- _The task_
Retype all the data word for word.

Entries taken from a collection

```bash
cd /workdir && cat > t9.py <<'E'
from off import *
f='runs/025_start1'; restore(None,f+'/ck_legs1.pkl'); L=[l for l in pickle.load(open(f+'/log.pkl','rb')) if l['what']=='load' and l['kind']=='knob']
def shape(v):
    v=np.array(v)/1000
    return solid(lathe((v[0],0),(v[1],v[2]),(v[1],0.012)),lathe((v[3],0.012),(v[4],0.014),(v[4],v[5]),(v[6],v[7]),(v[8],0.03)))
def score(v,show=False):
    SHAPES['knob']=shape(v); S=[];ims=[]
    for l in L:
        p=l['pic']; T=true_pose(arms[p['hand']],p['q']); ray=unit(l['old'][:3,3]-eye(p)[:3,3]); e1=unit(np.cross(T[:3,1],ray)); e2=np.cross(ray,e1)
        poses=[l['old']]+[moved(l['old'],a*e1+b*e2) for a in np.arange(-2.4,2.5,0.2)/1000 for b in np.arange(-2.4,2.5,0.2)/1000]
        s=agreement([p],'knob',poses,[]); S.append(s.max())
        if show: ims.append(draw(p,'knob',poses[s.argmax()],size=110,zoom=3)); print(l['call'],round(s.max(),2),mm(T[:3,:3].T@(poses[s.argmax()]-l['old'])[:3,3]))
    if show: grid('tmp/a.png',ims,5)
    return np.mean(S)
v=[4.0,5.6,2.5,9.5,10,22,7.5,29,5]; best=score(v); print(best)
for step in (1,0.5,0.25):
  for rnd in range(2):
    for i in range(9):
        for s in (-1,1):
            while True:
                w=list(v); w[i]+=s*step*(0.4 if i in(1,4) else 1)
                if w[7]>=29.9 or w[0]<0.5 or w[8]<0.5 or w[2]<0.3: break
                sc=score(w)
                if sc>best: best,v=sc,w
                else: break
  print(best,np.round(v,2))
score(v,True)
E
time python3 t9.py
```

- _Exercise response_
```bash
cd /workdir && cat > t9.py <<'E'
from off import *
f='runs/025_start1'; restore(None,f+'/ck_legs1.pkl'); L=[l for l in pickle.load(open(f+'/log.pkl','rb')) if l['what']=='load' and l['kind']=='knob']
def shape(v):
    v=np.array(v)/1000
    return solid(lathe((v[0],0),(v[1],v[2]),(v[1],0.012)),lathe((v[3],0.012),(v[4],0.014),(v[4],v[5]),(v[6],v[7]),(v[8],0.03)))
def score(v,show=False):
    SHAPES['knob']=shape(v); S=[];ims=[]
    for l in L:
        p=l['pic']; T=true_pose(arms[p['hand']],p['q']); ray=unit(l['old'][:3,3]-eye(p)[:3,3]); e1=unit(np.cross(T[:3,1],ray)); e2=np.cross(ray,e1)
        poses=[l['old']]+[moved(l['old'],a*e1+b*e2) for a in np.arange(-2.4,2.5,0.2)/1000 for b in np.arange(-2.4,2.5,0.2)/1000]
        s=agreement([p],'knob',poses,[]); S.append(s.max())
        if show: ims.append(draw(p,'knob',poses[s.argmax()],size=110,zoom=3)); print(l['call'],round(s.max(),2),mm(T[:3,:3].T@(poses[s.argmax()]-l['old'])[:3,3]))
    if show: grid('tmp/a.png',ims,5)
    return np.mean(S)
v=[4.0,5.6,2.5,9.5,10,22,7.5,29,5]; best=score(v); print(best)
for step in (1,0.5,0.25):
  for rnd in range(2):
    for i in range(9):
        for s in (-1,1):
            while True:
                w=list(v); w[i]+=s*step*(0.4 if i in(1,4) else 1)
                if w[7]>=29.9 or w[0]<0.5 or w[8]<0.5 or w[2]<0.3: break
                sc=score(w)
                if sc>best: best,v=sc,w
                else: break
  print(best,np.round(v,2))
score(v,True)
E
time python3 t9.py
```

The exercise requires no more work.